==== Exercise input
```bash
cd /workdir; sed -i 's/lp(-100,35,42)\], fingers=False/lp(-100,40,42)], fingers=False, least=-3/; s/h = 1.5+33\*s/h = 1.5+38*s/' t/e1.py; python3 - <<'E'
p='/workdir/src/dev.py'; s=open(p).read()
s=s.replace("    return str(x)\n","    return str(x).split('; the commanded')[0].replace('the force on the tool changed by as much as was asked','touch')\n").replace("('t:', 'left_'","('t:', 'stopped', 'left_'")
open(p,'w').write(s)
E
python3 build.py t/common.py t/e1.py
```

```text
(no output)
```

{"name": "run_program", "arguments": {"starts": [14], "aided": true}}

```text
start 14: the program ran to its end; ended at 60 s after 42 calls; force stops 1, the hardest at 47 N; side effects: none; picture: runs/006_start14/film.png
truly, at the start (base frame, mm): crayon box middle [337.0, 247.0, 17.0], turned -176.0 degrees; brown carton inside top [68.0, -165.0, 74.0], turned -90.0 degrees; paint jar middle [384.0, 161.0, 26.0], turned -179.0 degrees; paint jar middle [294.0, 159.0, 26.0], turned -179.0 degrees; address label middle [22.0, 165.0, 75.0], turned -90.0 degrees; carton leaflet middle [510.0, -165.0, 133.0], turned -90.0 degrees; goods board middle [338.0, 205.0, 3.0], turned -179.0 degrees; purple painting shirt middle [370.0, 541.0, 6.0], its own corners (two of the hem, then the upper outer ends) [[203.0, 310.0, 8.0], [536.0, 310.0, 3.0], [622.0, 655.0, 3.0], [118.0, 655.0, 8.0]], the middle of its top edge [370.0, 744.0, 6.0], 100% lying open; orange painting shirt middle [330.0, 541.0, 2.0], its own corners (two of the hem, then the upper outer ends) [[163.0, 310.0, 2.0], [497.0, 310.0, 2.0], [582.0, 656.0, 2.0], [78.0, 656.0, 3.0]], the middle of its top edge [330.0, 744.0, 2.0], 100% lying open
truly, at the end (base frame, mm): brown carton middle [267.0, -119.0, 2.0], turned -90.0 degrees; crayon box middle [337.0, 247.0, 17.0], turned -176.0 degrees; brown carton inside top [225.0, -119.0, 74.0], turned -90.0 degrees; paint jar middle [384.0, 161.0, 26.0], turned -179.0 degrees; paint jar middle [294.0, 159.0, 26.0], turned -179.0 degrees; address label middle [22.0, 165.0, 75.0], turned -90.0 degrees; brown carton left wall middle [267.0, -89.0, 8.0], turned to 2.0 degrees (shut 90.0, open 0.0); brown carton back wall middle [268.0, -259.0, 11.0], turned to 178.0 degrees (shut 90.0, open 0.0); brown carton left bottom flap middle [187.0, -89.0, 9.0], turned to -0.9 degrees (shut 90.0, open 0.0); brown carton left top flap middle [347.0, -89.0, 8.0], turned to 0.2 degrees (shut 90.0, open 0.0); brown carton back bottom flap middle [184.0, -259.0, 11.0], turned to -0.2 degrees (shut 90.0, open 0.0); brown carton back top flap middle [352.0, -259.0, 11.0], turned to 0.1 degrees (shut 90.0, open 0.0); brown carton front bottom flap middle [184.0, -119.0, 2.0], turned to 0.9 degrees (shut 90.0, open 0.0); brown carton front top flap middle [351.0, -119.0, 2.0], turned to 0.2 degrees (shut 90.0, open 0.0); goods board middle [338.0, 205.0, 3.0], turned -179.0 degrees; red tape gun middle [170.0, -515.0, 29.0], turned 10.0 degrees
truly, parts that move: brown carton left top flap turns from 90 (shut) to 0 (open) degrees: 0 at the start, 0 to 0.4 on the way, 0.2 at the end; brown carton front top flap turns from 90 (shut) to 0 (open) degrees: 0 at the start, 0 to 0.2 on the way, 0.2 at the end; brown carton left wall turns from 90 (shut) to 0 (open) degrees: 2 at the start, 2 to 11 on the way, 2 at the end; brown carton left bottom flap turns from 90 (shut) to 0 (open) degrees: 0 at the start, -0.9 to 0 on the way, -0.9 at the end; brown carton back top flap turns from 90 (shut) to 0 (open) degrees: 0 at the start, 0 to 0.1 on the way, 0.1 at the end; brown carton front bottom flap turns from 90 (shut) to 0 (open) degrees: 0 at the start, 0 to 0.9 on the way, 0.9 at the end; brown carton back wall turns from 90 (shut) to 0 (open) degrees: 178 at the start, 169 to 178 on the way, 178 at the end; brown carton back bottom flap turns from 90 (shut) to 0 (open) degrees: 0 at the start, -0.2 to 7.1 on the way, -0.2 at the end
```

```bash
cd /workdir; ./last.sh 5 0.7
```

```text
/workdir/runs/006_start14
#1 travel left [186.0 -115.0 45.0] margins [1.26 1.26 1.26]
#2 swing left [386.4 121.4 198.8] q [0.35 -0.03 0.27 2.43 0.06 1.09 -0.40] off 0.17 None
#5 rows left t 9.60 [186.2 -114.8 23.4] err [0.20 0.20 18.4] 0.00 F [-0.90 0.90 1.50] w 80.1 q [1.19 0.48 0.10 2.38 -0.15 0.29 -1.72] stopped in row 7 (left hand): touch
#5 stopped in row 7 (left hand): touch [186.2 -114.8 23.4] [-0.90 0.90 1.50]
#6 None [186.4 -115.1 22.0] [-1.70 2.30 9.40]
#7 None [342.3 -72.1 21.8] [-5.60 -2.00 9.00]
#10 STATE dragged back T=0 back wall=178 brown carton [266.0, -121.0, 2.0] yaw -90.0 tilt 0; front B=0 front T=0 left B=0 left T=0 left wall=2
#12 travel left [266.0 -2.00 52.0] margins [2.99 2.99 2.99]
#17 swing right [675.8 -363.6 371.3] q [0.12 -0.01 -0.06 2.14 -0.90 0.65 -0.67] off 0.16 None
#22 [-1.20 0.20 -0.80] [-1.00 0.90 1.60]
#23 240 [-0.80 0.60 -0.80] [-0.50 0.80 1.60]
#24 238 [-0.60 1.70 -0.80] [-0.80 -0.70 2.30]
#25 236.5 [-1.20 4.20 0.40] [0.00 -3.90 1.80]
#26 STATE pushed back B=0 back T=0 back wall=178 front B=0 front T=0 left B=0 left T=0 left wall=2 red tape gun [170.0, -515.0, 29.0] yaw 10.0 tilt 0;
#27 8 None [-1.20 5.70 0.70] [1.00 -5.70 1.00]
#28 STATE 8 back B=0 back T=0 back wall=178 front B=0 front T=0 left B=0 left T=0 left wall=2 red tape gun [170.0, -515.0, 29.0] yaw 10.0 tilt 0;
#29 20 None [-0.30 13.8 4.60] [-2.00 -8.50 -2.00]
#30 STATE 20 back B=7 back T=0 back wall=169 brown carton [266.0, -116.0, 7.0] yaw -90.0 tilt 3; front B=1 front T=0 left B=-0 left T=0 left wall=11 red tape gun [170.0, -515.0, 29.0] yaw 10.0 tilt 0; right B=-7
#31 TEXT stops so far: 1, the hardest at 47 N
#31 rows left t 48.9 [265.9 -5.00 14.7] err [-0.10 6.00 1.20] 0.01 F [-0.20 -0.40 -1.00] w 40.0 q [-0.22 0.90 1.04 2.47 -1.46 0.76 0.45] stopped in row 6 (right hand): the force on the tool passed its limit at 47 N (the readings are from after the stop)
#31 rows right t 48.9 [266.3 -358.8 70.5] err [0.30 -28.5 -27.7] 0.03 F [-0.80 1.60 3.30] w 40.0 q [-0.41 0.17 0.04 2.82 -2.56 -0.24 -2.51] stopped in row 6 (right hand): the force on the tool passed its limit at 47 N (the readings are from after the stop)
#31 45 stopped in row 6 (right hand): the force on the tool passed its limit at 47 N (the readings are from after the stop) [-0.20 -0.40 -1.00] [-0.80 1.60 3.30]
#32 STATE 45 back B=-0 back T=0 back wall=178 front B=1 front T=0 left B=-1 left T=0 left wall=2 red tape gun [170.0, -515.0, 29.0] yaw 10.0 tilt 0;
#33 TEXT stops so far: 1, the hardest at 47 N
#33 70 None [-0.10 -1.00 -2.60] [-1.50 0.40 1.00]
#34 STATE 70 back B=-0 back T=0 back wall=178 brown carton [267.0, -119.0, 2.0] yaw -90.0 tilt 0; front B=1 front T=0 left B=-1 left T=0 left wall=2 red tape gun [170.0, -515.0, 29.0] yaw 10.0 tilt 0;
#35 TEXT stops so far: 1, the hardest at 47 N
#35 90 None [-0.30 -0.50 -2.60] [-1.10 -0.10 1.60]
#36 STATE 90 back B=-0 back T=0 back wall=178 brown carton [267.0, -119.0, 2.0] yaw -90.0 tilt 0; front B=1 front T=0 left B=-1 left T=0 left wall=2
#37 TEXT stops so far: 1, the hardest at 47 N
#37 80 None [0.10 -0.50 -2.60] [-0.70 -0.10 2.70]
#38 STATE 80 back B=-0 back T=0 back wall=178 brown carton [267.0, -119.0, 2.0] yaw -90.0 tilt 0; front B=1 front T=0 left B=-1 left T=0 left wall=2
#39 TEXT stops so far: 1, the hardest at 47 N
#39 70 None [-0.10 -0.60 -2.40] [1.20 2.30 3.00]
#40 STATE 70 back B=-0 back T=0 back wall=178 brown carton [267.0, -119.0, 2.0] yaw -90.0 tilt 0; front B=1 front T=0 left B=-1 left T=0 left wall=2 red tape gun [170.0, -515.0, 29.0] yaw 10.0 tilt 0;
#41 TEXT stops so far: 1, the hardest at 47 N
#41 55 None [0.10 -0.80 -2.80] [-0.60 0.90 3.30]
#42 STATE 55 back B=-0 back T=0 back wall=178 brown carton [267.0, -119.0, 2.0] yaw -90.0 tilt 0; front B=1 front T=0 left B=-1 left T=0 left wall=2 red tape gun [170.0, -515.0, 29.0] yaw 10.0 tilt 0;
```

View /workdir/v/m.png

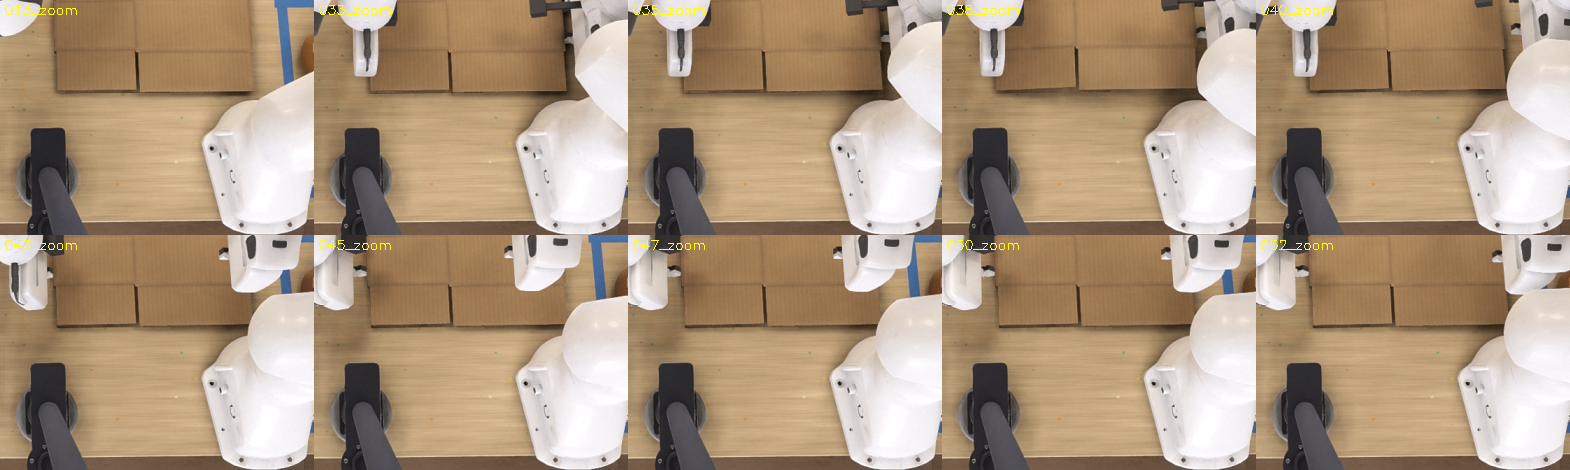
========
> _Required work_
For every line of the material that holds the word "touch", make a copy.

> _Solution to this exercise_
s=s.replace("    return str(x)\n","    return str(x).split('; the commanded')[0].replace('the force on the tool changed by as much as was asked','touch')\n").replace("('t:', 'left_'","('t:', 'stopped', 'left_'")
#5 rows left t 9.60 [186.2 -114.8 23.4] err [0.20 0.20 18.4] 0.00 F [-0.90 0.90 1.50] w 80.1 q [1.19 0.48 0.10 2.38 -0.15 0.29 -1.72] stopped in row 7 (left hand): touch
#5 stopped in row 7 (left hand): touch [186.2 -114.8 23.4] [-0.90 0.90 1.50]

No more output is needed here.